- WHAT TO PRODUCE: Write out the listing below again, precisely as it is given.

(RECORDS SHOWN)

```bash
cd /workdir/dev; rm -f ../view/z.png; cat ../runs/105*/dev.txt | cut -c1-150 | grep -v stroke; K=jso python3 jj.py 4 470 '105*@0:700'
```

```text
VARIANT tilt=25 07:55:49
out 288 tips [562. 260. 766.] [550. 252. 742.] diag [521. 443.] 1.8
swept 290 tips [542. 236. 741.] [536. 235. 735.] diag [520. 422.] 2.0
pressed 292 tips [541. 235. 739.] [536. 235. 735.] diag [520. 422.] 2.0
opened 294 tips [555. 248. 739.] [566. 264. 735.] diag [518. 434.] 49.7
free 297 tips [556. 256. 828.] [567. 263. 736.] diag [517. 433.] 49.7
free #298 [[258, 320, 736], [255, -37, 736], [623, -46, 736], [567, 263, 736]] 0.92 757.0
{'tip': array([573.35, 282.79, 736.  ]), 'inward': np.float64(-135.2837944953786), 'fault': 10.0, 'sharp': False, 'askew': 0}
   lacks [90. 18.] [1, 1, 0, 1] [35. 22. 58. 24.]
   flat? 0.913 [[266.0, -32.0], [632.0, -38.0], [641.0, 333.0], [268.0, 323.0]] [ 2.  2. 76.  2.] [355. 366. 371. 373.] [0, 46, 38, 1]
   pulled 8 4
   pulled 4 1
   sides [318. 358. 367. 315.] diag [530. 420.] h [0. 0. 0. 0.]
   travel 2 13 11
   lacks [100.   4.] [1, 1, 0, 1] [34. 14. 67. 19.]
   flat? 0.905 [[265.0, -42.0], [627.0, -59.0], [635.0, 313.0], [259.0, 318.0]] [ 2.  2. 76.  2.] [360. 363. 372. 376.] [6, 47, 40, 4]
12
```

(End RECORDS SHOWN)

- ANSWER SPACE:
```bash
cd /workdir/dev; rm -f ../view/z.png; cat ../runs/105*/dev.txt | cut -c1-150 | grep -v stroke; K=jso python3 jj.py 4 470 '105*@0:700'
```

```text
VARIANT tilt=25 07:55:49
out 288 tips [562. 260. 766.] [550. 252. 742.] diag [521. 443.] 1.8
swept 290 tips [542. 236. 741.] [536. 235. 735.] diag [520. 422.] 2.0
pressed 292 tips [541. 235. 739.] [536. 235. 735.] diag [520. 422.] 2.0
opened 294 tips [555. 248. 739.] [566. 264. 735.] diag [518. 434.] 49.7
free 297 tips [556. 256. 828.] [567. 263. 736.] diag [517. 433.] 49.7
free #298 [[258, 320, 736], [255, -37, 736], [623, -46, 736], [567, 263, 736]] 0.92 757.0
{'tip': array([573.35, 282.79, 736.  ]), 'inward': np.float64(-135.2837944953786), 'fault': 10.0, 'sharp': False, 'askew': 0}
   lacks [90. 18.] [1, 1, 0, 1] [35. 22. 58. 24.]
   flat? 0.913 [[266.0, -32.0], [632.0, -38.0], [641.0, 333.0], [268.0, 323.0]] [ 2.  2. 76.  2.] [355. 366. 371. 373.] [0, 46, 38, 1]
   pulled 8 4
   pulled 4 1
   sides [318. 358. 367. 315.] diag [530. 420.] h [0. 0. 0. 0.]
   travel 2 13 11
   lacks [100.   4.] [1, 1, 0, 1] [34. 14. 67. 19.]
   flat? 0.905 [[265.0, -42.0], [627.0, -59.0], [635.0, 313.0], [259.0, 318.0]] [ 2.  2. 76.  2.] [360. 363. 372. 376.] [6, 47, 40, 4]
12
```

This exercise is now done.